Mais quiconque a comprimé ou a peut-être
complètement détruit cette foi par quelque interdit
ou par l'orgueil, ou la sensualité, a perdu toute
aspiration pour les choses invisibles et éternelles. Car
tous n'ont pas la foi (2
Thess. III, 2) (et cela
est évident dans la majorité des gens qui se disent
chrétiens). Dieu nous préserve d'un pareil
malheur ! Amen !
2. L'accomplissement des temps.
Après l'emprisonnement de Jean-Baptiste, le
Sauveur débuta dans son activité publique, en disant: Le temps est accompli, le
règne de Dieu approche (Marc
I, 15). Et saint Paul écrit:
Lorsque les temps furent
accomplis, Dieu envoya son Fils, né d'une femme, et
assujetti à la loi, afin qu'il rachetât ceux qui
sont sous la loi et que nous reçussions l'adoption
des enfants (Gal.
IV, 4-5).
Le salut qui est en Christ n'est pas
apparu inopinément; le sol lui avait été préparé
des siècles à l'avance, aussi bien au sein du peuple
élu qu'au milieu des païens. Immédiatement après la
chute, Dieu annonçait que la postérité de la femme
écraserait la tête du serpent (Gen.
III, 15), et plus tard il promettait à Abraham
que toutes les familles de la terre seraient bénies
en lui (XII,
3). Cette postérité d'Abraham devait être
préparée, par l'amour paternel de Dieu, à recevoir
le salut de Dieu qui se révèle à ce peuple comme le
Créateur du ciel et de la terre, comme le
Tout-Puissant qui, revêtu de sa divine majesté,
parle et la chose arrive; Il
ordonne et la chose existe(Ps.
XXXIII, 9) et devant lequel toute la création
n'est que cendre et poussière. Il se révèle comme le
Dieu saint qui ne prend
point plaisir à la méchanceté et avec lequel le
méchant ne saurait habiter (Ps.
V, 5), comme celui qui
est séparé des hommes pécheurs par un
infranchissable abîme (Esaïe
LIX, 2), et qui dit: Soyez saints, car je suis
saint (Lév.
XI, 44). Mais ce Dieu promet aussi de faire
grâce, afin qu'Israël soit préservé du désespoir de
Caïn qui disait: Ma peine
est plus grande que je ne puis la porter (Gen.

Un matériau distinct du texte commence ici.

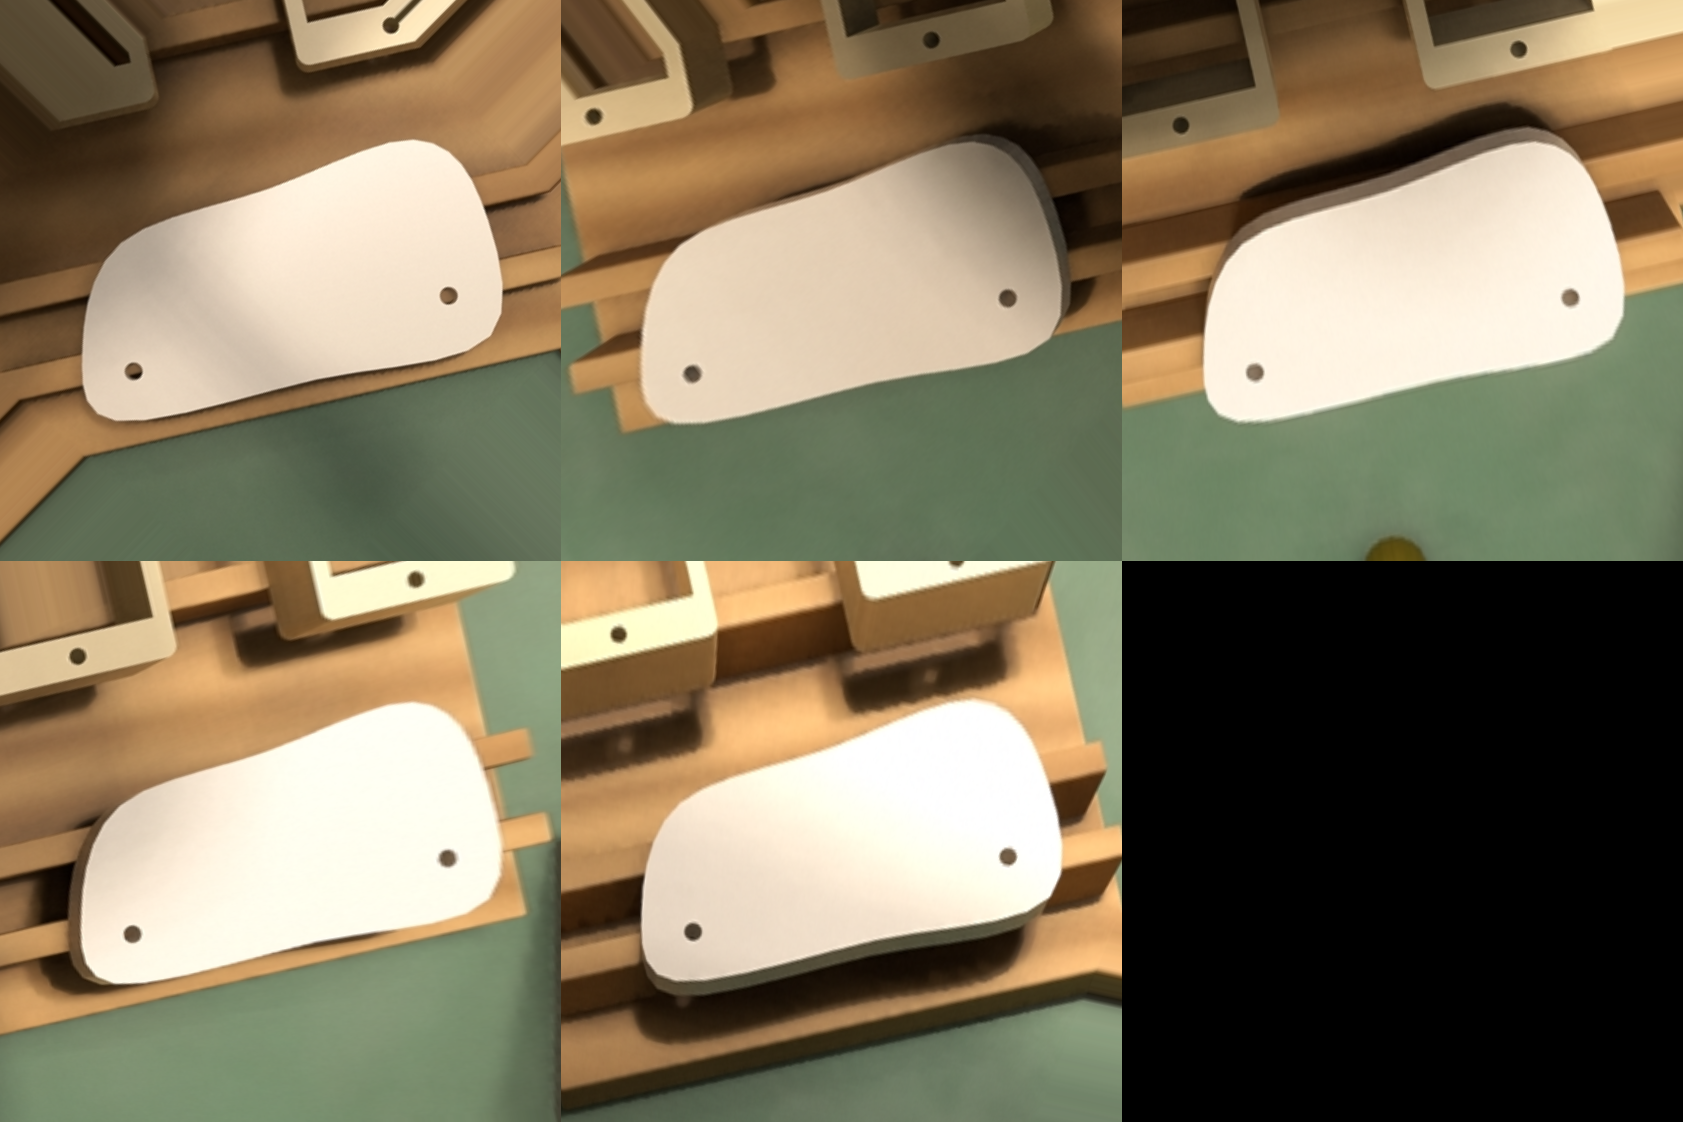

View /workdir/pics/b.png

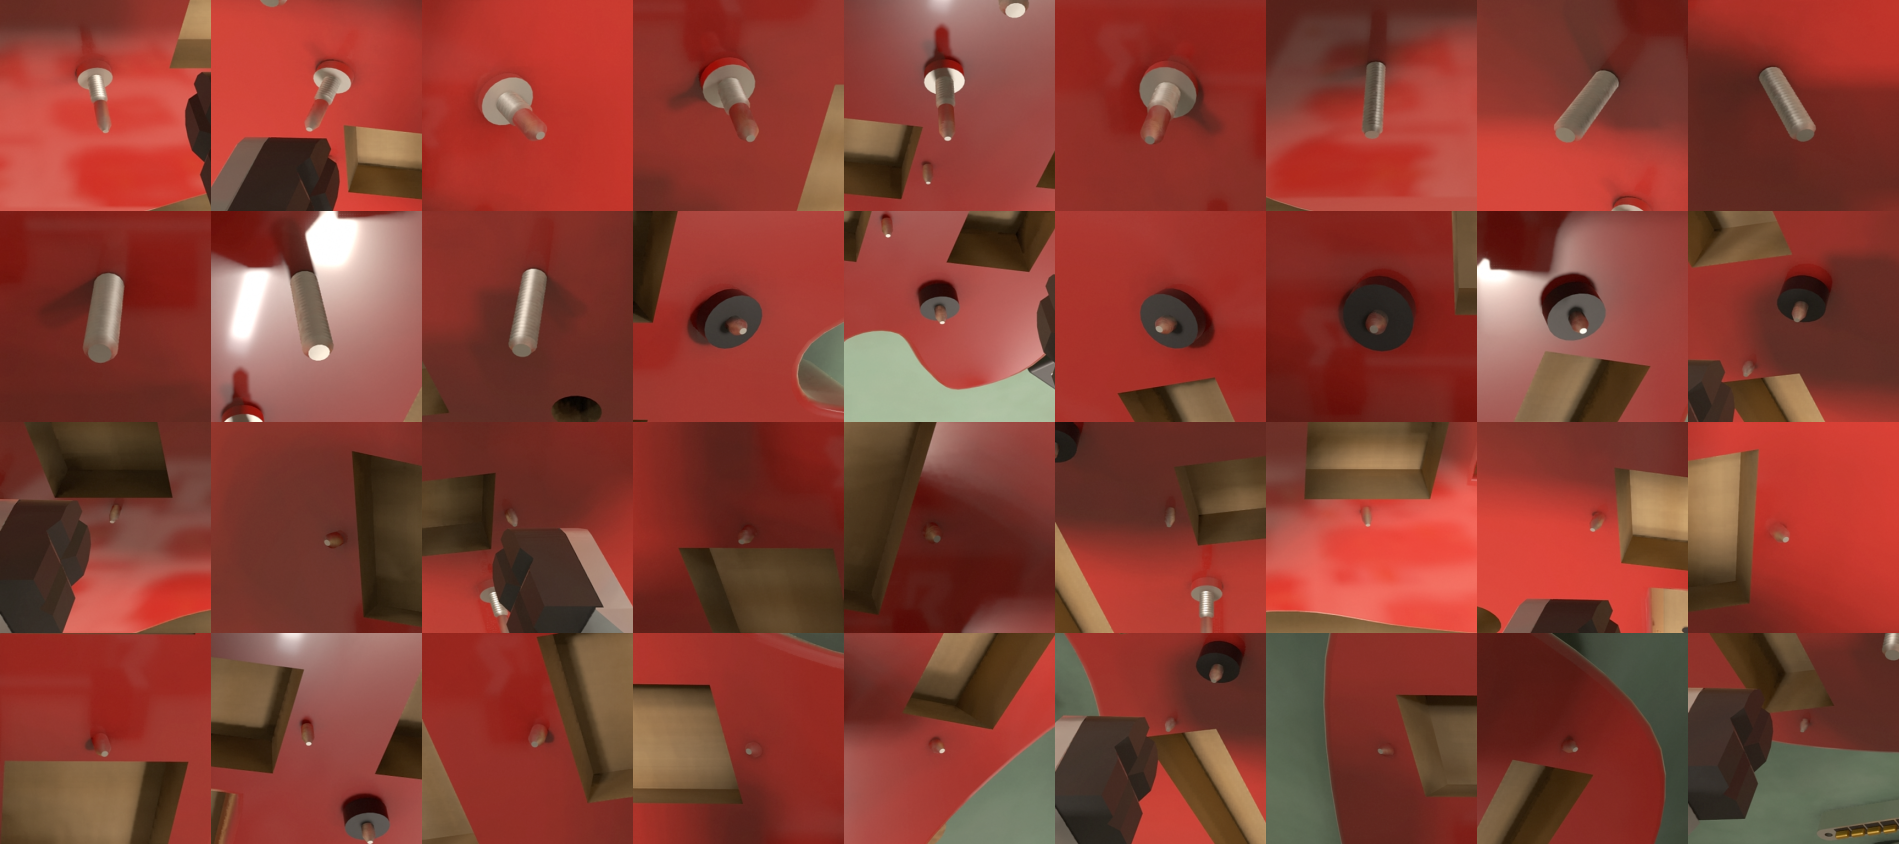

4, 13). Tandis que les païens tournent
tristement leurs regards vers l'âge d'or du passé,
Israël est le peuple de l'espérance, de l'attente
ardente, soutenue par une prophétie continuelle,
toujours plus précise et plus claire, et par des
sacrifices, surtout par des sacrifices sanglants.
Ces sacrifices devaient rappeler sans cesse au
peuple, d'un côté, que l'homme a mérité la mort par
ses péchés, et, de l'autre côté, que Dieu ne veut
pas la mort du pécheur, mais qu'il sacrifie la
victime, afin que le pécheur puisse trouver grâce.
Seulement, le sang des animaux en pouvait pas
purifier la conscience, ni réconcilier l'homme avec
Dieu; mais ces immolations devaient, par leur
constante répétition, diriger les regards et les
espérances sur l'avenir, sur le sacrifice expiatoire
dont parle Esaïe (LIII,
4-6); sur la seule oblation parfaite,
qui a amené pour toujours à la
perfection ceux qui sont sanctifiés (Héb.
X, 14).
La loi devait donner la connaissance du
péché et de la culpabilité, le sacrifice et la
promesse devaient faire naître l'espérance de la
grâce. La circoncision, comme signe de l'alliance,
était destinée à élever un mur de séparation entre
le peuple de Dieu et le monde, et à annoncer que l'on ne pouvait pas appartenir à ce peuple en vertu
de la seule naissance naturelle. Après la délivrance
de la servitude d'Égypte, Dieu institua la Pâque.
Cette cérémonie n'était pas seulement une fête
commémorative de ce que Dieu avait fait autrefois.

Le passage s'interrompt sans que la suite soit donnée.